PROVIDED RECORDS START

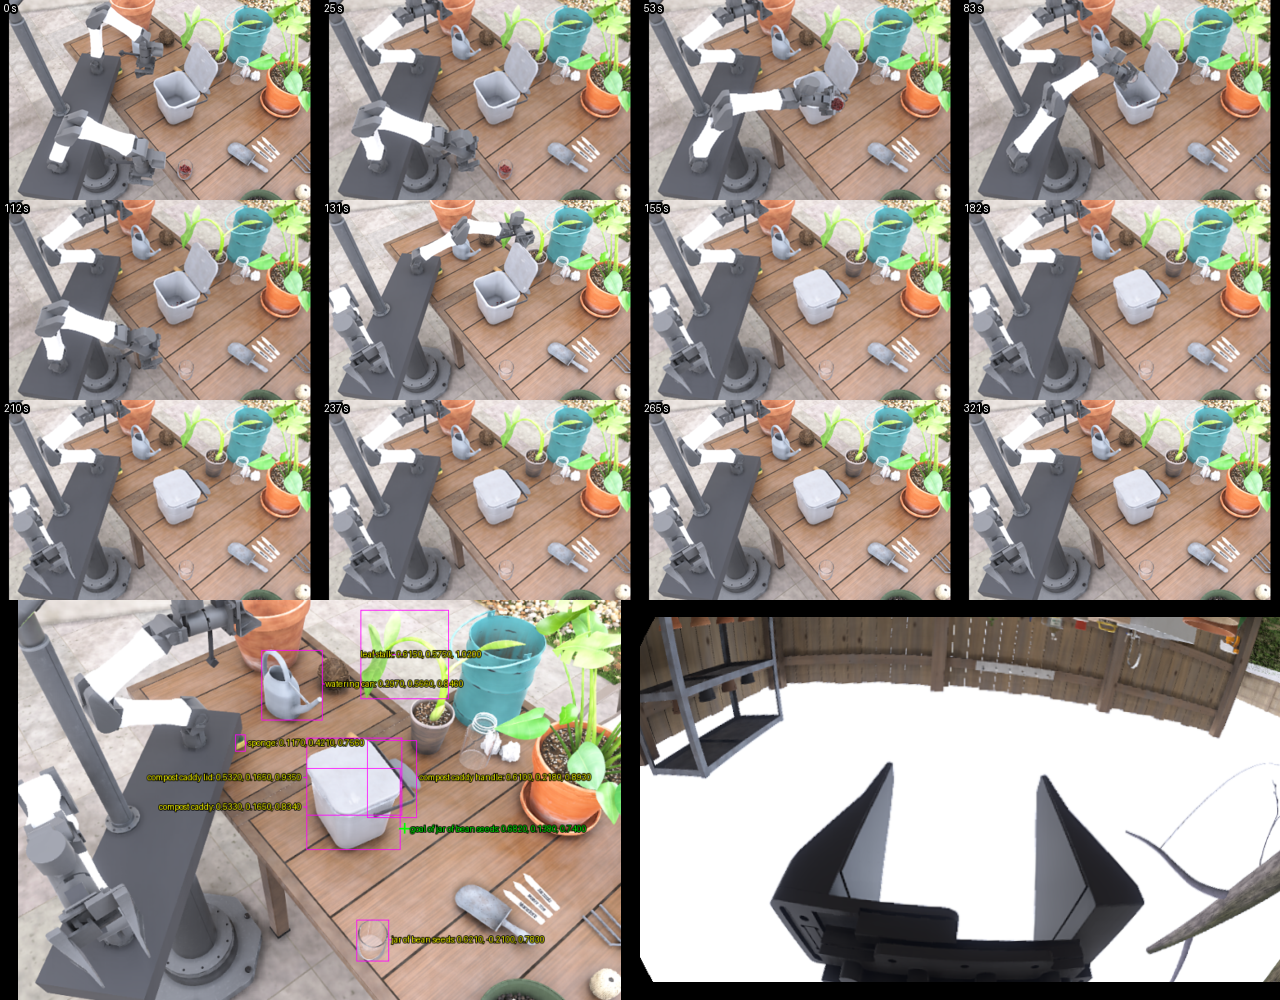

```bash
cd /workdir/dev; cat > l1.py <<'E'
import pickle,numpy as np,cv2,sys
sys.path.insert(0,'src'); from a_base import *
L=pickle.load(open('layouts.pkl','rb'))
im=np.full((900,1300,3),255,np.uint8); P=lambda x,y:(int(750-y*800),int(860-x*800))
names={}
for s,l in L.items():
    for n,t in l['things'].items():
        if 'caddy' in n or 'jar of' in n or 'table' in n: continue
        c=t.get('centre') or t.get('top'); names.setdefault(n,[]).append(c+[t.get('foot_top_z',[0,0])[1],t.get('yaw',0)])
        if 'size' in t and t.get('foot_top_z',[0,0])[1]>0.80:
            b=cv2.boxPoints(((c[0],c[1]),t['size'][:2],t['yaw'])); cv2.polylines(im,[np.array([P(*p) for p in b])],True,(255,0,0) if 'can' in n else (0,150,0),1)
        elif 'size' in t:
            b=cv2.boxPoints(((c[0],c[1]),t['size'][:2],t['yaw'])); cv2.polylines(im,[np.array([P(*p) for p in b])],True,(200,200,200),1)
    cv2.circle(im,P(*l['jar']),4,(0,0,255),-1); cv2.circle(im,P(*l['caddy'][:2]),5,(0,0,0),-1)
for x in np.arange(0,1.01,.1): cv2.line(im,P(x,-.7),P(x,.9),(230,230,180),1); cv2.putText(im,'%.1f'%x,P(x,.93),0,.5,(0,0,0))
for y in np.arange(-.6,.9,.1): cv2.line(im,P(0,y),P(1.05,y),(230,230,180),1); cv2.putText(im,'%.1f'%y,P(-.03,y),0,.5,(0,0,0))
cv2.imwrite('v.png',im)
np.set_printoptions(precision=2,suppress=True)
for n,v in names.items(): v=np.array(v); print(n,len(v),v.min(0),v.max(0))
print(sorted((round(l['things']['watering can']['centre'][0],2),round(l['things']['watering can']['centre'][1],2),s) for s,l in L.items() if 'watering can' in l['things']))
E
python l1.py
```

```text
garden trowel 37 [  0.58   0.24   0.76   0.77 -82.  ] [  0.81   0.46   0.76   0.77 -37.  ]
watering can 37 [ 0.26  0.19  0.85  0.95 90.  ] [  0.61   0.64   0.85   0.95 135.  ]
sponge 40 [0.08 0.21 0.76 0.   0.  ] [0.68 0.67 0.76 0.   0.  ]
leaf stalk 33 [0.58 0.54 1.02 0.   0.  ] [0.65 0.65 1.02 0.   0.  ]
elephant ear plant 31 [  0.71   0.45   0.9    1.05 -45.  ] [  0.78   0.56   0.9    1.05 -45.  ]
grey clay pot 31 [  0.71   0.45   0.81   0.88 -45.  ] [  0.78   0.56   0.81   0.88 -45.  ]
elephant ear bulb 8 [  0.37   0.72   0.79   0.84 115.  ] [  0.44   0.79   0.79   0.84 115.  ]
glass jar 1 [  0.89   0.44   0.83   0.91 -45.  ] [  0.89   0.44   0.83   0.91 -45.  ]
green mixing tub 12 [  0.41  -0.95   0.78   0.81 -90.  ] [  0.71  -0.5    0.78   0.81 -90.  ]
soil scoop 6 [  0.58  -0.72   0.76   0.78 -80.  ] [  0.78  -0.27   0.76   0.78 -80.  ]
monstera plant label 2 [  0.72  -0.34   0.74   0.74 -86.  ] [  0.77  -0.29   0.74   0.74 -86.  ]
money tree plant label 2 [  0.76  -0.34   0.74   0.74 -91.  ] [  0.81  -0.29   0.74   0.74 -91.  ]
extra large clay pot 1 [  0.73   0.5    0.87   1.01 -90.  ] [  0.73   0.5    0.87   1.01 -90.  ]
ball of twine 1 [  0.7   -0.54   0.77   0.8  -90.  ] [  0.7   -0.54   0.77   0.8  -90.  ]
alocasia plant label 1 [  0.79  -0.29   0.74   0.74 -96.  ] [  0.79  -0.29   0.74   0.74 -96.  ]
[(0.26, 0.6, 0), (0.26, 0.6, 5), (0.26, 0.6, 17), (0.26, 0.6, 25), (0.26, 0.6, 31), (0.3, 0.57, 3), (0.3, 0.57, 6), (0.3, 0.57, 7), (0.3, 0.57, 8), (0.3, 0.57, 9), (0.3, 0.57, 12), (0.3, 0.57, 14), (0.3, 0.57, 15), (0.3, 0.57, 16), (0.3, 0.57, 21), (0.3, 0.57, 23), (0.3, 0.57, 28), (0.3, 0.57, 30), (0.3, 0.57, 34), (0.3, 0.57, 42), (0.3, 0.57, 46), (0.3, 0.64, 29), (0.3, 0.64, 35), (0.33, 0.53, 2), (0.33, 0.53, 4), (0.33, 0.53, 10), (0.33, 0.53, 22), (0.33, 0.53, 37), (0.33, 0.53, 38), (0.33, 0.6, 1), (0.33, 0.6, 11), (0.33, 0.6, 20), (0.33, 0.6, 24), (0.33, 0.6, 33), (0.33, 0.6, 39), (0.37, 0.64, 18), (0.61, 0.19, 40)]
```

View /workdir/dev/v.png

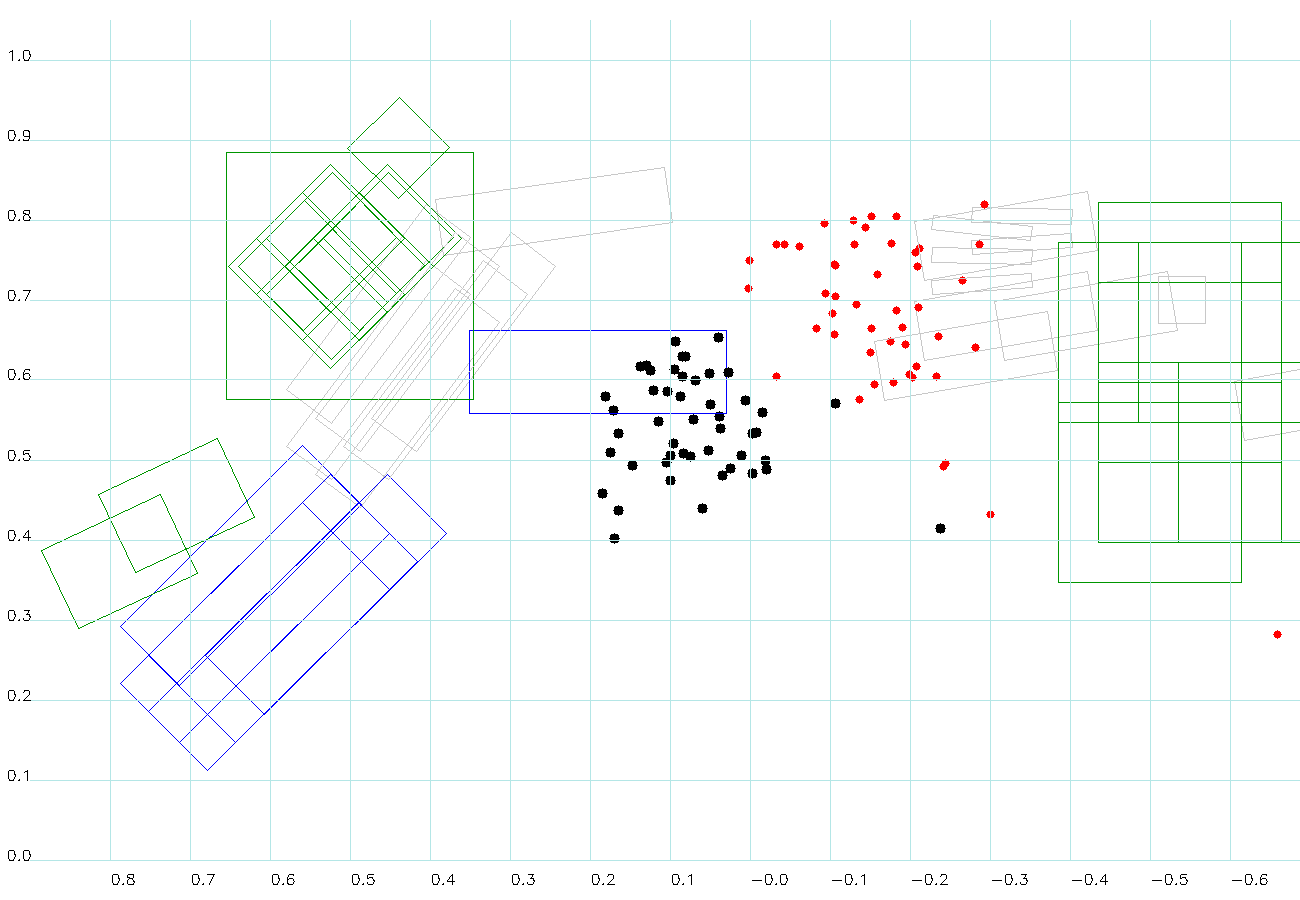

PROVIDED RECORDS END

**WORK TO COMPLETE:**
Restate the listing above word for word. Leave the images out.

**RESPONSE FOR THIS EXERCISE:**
```bash
cd /workdir/dev; cat > l1.py <<'E'
import pickle,numpy as np,cv2,sys
sys.path.insert(0,'src'); from a_base import *
L=pickle.load(open('layouts.pkl','rb'))
im=np.full((900,1300,3),255,np.uint8); P=lambda x,y:(int(750-y*800),int(860-x*800))
names={}
for s,l in L.items():
    for n,t in l['things'].items():
        if 'caddy' in n or 'jar of' in n or 'table' in n: continue
        c=t.get('centre') or t.get('top'); names.setdefault(n,[]).append(c+[t.get('foot_top_z',[0,0])[1],t.get('yaw',0)])
        if 'size' in t and t.get('foot_top_z',[0,0])[1]>0.80:
            b=cv2.boxPoints(((c[0],c[1]),t['size'][:2],t['yaw'])); cv2.polylines(im,[np.array([P(*p) for p in b])],True,(255,0,0) if 'can' in n else (0,150,0),1)
        elif 'size' in t:
            b=cv2.boxPoints(((c[0],c[1]),t['size'][:2],t['yaw'])); cv2.polylines(im,[np.array([P(*p) for p in b])],True,(200,200,200),1)
    cv2.circle(im,P(*l['jar']),4,(0,0,255),-1); cv2.circle(im,P(*l['caddy'][:2]),5,(0,0,0),-1)
for x in np.arange(0,1.01,.1): cv2.line(im,P(x,-.7),P(x,.9),(230,230,180),1); cv2.putText(im,'%.1f'%x,P(x,.93),0,.5,(0,0,0))
for y in np.arange(-.6,.9,.1): cv2.line(im,P(0,y),P(1.05,y),(230,230,180),1); cv2.putText(im,'%.1f'%y,P(-.03,y),0,.5,(0,0,0))
cv2.imwrite('v.png',im)
np.set_printoptions(precision=2,suppress=True)
for n,v in names.items(): v=np.array(v); print(n,len(v),v.min(0),v.max(0))
print(sorted((round(l['things']['watering can']['centre'][0],2),round(l['things']['watering can']['centre'][1],2),s) for s,l in L.items() if 'watering can' in l['things']))
E
python l1.py
```

```text
garden trowel 37 [  0.58   0.24   0.76   0.77 -82.  ] [  0.81   0.46   0.76   0.77 -37.  ]
watering can 37 [ 0.26  0.19  0.85  0.95 90.  ] [  0.61   0.64   0.85   0.95 135.  ]
sponge 40 [0.08 0.21 0.76 0.   0.  ] [0.68 0.67 0.76 0.   0.  ]
leaf stalk 33 [0.58 0.54 1.02 0.   0.  ] [0.65 0.65 1.02 0.   0.  ]
elephant ear plant 31 [  0.71   0.45   0.9    1.05 -45.  ] [  0.78   0.56   0.9    1.05 -45.  ]
grey clay pot 31 [  0.71   0.45   0.81   0.88 -45.  ] [  0.78   0.56   0.81   0.88 -45.  ]
elephant ear bulb 8 [  0.37   0.72   0.79   0.84 115.  ] [  0.44   0.79   0.79   0.84 115.  ]
glass jar 1 [  0.89   0.44   0.83   0.91 -45.  ] [  0.89   0.44   0.83   0.91 -45.  ]
green mixing tub 12 [  0.41  -0.95   0.78   0.81 -90.  ] [  0.71  -0.5    0.78   0.81 -90.  ]
soil scoop 6 [  0.58  -0.72   0.76   0.78 -80.  ] [  0.78  -0.27   0.76   0.78 -80.  ]
monstera plant label 2 [  0.72  -0.34   0.74   0.74 -86.  ] [  0.77  -0.29   0.74   0.74 -86.  ]
money tree plant label 2 [  0.76  -0.34   0.74   0.74 -91.  ] [  0.81  -0.29   0.74   0.74 -91.  ]
extra large clay pot 1 [  0.73   0.5    0.87   1.01 -90.  ] [  0.73   0.5    0.87   1.01 -90.  ]
ball of twine 1 [  0.7   -0.54   0.77   0.8  -90.  ] [  0.7   -0.54   0.77   0.8  -90.  ]
alocasia plant label 1 [  0.79  -0.29   0.74   0.74 -96.  ] [  0.79  -0.29   0.74   0.74 -96.  ]
[(0.26, 0.6, 0), (0.26, 0.6, 5), (0.26, 0.6, 17), (0.26, 0.6, 25), (0.26, 0.6, 31), (0.3, 0.57, 3), (0.3, 0.57, 6), (0.3, 0.57, 7), (0.3, 0.57, 8), (0.3, 0.57, 9), (0.3, 0.57, 12), (0.3, 0.57, 14), (0.3, 0.57, 15), (0.3, 0.57, 16), (0.3, 0.57, 21), (0.3, 0.57, 23), (0.3, 0.57, 28), (0.3, 0.57, 30), (0.3, 0.57, 34), (0.3, 0.57, 42), (0.3, 0.57, 46), (0.3, 0.64, 29), (0.3, 0.64, 35), (0.33, 0.53, 2), (0.33, 0.53, 4), (0.33, 0.53, 10), (0.33, 0.53, 22), (0.33, 0.53, 37), (0.33, 0.53, 38), (0.33, 0.6, 1), (0.33, 0.6, 11), (0.33, 0.6, 20), (0.33, 0.6, 24), (0.33, 0.6, 33), (0.33, 0.6, 39), (0.37, 0.64, 18), (0.61, 0.19, 40)]
```

View /workdir/dev/v.png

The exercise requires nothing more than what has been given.